MCP Chat Example
examples/mcp-chat/ is a standalone CLI chat example that connects Umwelten to a remote MCP server using OAuth.
The first target is TezLab MCP at https://mcp.tezlabapp.com, so you can chat with your Tesla or Rivian data through the repo's Habitat + Interaction runtime.
What this example demonstrates
- a small single-user CLI chat app
- MCP tools loaded into a Habitat at startup
- browser-based OAuth for a remote MCP server
- a safer default read-only scope (
mcp) - keeping OAuth tokens outside the Habitat work directory
This makes it a good reference for building agent-style apps that consume remote MCP servers instead of only local stdio servers.
Files
The example lives in:
examples/mcp-chat/
cli.ts
habitat.ts
tezlab-mcp.ts
MCP_CHAT_PROMPT.md
env.example
README.mdQuick start
From the repository root:
cp examples/mcp-chat/env.example examples/mcp-chat/.envEdit .env and provide:
- your model provider settings (
MCP_CHAT_PROVIDER,MCP_CHAT_MODEL) - the provider API key for that model
Then run:
set -a && source examples/mcp-chat/.env && set +a
pnpm exec tsx examples/mcp-chat/cli.tsOn first run the CLI will:
- connect to the TezLab MCP server
- detect that OAuth is required
- open a browser window for login/consent
- listen on a local callback URL
- finish the token exchange and load the available TezLab tools
One-shot prompt usage
You can also pass a prompt directly on the CLI:
set -a && source examples/mcp-chat/.env && set +a
pnpm exec tsx examples/mcp-chat/cli.ts \
"Tell me the story of the last 10 days of my Tesla's activity. Use the MCP tools to look at drives, charging, battery health, and any other relevant data. Summarize it like a narrative first, then give me a short bullet list of the key events and patterns you found."Or only print the final answer:
set -a && source examples/mcp-chat/.env && set +a
pnpm exec tsx examples/mcp-chat/cli.ts --quiet \
"Analyze the last 10 days of my Tesla's activity and tell it back to me as a story. Include charging sessions, drives, notable patterns, battery or efficiency observations, and anything unusual.
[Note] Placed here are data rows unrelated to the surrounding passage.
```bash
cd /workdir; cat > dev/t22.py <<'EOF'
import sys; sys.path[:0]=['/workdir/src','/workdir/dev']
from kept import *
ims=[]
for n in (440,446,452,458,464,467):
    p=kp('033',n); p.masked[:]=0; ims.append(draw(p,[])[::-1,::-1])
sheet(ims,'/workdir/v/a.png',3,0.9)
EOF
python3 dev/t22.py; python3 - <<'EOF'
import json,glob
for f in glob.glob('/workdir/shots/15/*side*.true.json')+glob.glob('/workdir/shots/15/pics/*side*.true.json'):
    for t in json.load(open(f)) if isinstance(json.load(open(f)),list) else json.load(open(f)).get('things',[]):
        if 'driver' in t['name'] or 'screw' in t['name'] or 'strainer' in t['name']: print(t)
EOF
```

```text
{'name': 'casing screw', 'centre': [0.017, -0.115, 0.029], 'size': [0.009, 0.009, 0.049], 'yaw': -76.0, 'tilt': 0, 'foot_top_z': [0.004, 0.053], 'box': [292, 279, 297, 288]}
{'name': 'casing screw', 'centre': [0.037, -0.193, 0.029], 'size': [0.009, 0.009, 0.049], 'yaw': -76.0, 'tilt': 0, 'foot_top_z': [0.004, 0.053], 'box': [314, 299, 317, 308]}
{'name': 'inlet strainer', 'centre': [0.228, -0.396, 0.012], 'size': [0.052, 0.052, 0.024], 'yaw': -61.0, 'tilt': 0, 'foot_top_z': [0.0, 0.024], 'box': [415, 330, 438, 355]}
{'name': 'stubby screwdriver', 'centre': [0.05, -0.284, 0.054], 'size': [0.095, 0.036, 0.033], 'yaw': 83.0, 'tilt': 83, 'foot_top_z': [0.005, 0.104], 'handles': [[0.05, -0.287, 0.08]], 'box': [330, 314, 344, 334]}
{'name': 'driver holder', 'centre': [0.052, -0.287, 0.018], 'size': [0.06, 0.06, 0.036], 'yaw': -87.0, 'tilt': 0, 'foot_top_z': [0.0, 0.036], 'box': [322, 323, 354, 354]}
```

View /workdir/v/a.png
After the story, give me the top 5 takeaways."REPL commands
When running interactively:
/help— show REPL commands/tools— list loaded MCP tools/context— show approximate context size/logout— clear saved OAuth credentials/exitor/quit— exit the session
Safety defaults
The example is intentionally conservative:
- it requests
mcpscope by default - it filters out write-capable vehicle command tools unless you explicitly opt in
- it stores OAuth tokens outside the Habitat work directory
- it disables broad built-in file/shell tools so the chat session stays focused on TezLab MCP data
Opting in to command-capable tools
If you intentionally want command tools too, set:
export MCP_CHAT_SCOPE="mcp mcp_commands"
export MCP_CHAT_ALLOW_COMMANDS=trueDo this only if you specifically want write-capable TezLab actions available to the agent.
Why this example matters
Most earlier MCP examples in the repo focused on local or infrastructure-oriented servers. This example shows the next step:
- remote MCP
- OAuth-protected MCP
- real user data in a small app shell
It is the reference example for integrating Umwelten with a hosted MCP product instead of just local tool processes.